Figure 2.4: Géométries du (a) poinçon double dôme et de (b) la matrice ouverte (b) [91]. Un autre avantage de l’optimisation de la géométrie du serre-flanc est qu’il n’est plus nécessaire d’optimiser le tissu à préformer pour le préformage de géométries complexes. Omrani et coll. [92] ont étudié la déformabilité et le préformage de renforts non tissés (mats) à fibres de lin.

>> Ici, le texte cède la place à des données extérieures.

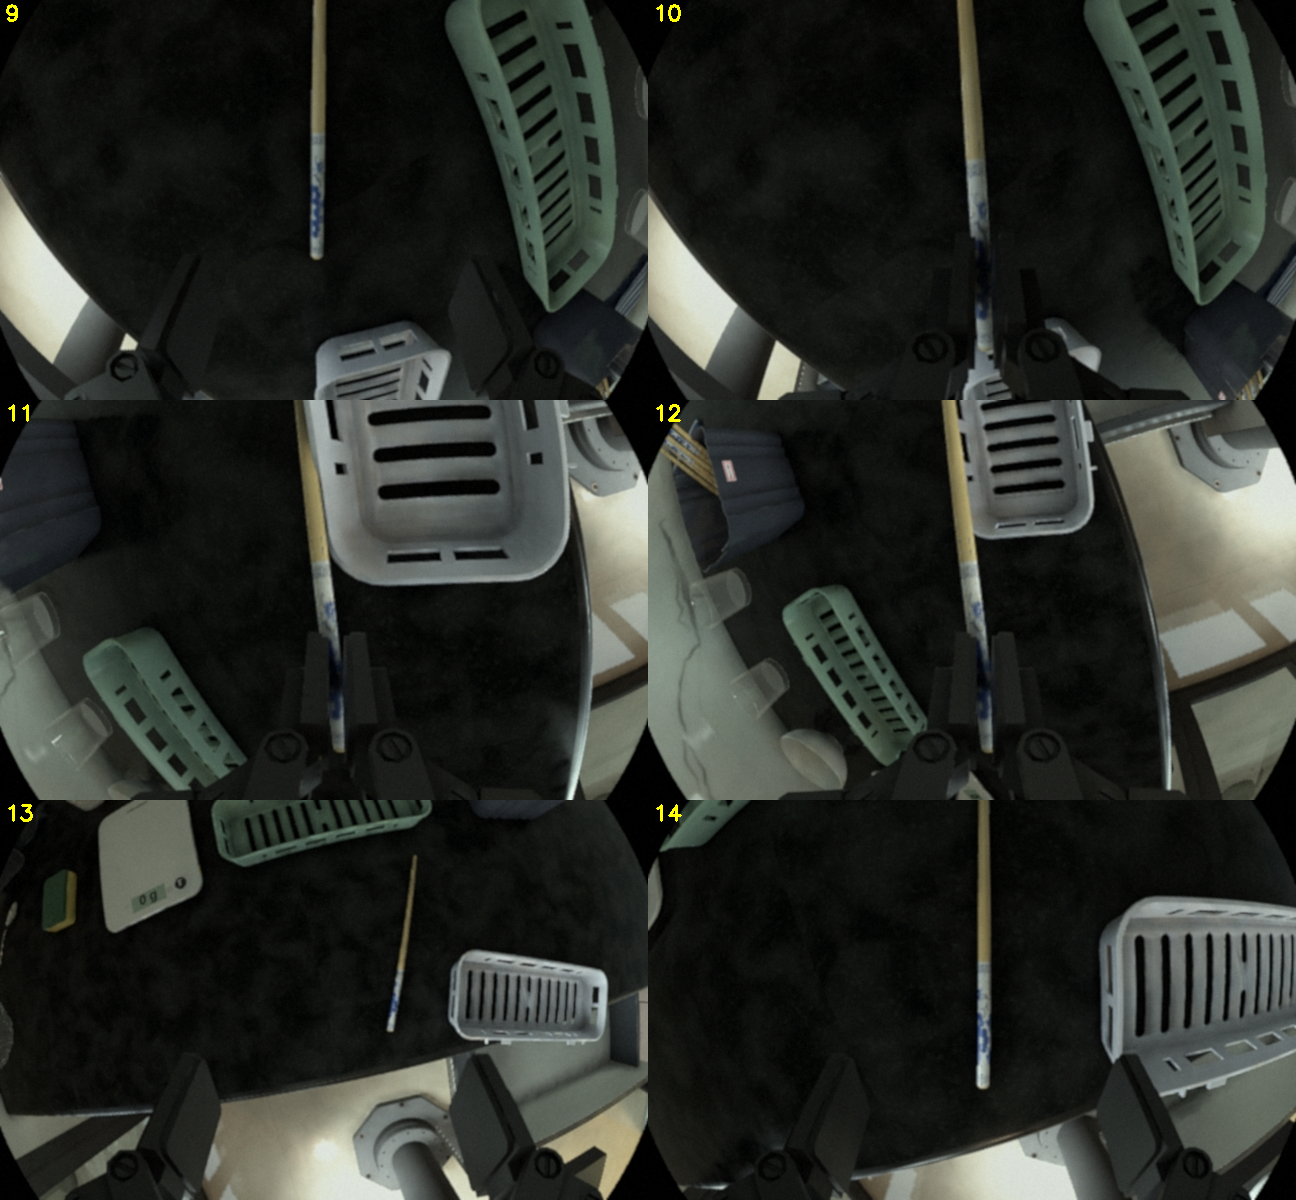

Ils ont observé que moyennant un bon ajustement de la pression du serre-flanc et une densité surfacique de renfort suffisamment élevée, il est possible de former des préformes ayant des géométries complexes (Figure 2.5 a et b) sans défauts apparents, notamment les replis ou les vides.

Figure 2.5: Préformes faites de plis 0/90° de renforts non-tissés de lin de différents grammages : (a) 300 g.m-2 et (b) 450 g.m-2 [92].

Néanmoins, les préformes obtenues peuvent présenter localement des différences de densité surfacique des fibres (et donc de taux volumiques de fibres); ce qui peut fausser la perméabilité des préformes et induire des zones de faiblesse dans les composites obtenus

après moulage. Ainsi, deux facteurs importants à contrôler lors du préformage de ce type d’architecture sont : la force de serre-flan et la densité surfacique locale du renfort ou de la préforme.